Python Learner (Python Scripting)
Synopsis
This operator generates a Python model that is compatible with Altair AI Studio's model interfaces.Description
The Python Learner operator enables you to create custom predictive models using Python scripts within Altair AI Studio. Depending on the operator's configuration, you can edit the Python script to define the model's training and application logic according to your specific needs.
If the operator is editable, the parameter panel includes buttons at the top of the parameter list that allow you to:
- **Edit the Operator Declaration**: Customize capabilities, parameter types, and input and output ports.
- **Edit the Python Script**: Modify the script that trains and applies your model.
- **Save as Template**: Save your configuration for future use.

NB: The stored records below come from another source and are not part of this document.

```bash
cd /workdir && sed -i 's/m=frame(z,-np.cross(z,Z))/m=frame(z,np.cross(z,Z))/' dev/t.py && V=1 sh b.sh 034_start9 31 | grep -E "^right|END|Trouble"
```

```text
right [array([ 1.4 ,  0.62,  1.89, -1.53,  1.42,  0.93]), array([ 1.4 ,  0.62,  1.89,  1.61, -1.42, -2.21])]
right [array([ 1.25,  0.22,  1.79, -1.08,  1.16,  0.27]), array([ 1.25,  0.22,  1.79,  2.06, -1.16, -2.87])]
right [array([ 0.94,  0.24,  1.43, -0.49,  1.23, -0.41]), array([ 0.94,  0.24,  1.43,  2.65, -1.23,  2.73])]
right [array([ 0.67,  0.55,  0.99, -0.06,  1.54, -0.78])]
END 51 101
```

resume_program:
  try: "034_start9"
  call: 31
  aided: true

You can define user-configurable parameters to make your operator more flexible. To create a new parameter, extend the editable JSON parameters array by adding a new JSON object like the following: { "name": "my_new_parameter", "description": "This parameter adjusts the regularization strength.", "type": "real", "optional": false, "value": 0.1 }
Similarly, you can define user-configurable input ports. To create a new input port, extend the editable JSON inputs array by adding a new JSON object: { "name": "additional_data", "type": "table" }
You can also define user-configurable output ports. To create a new output port, extend the editable JSON outputs array by adding a new JSON object: { "name": "performance", "type": "table" }
If the operator is not editable, you can check the operator capabilities to learn more about the inputs supported by the preconfigured Python script.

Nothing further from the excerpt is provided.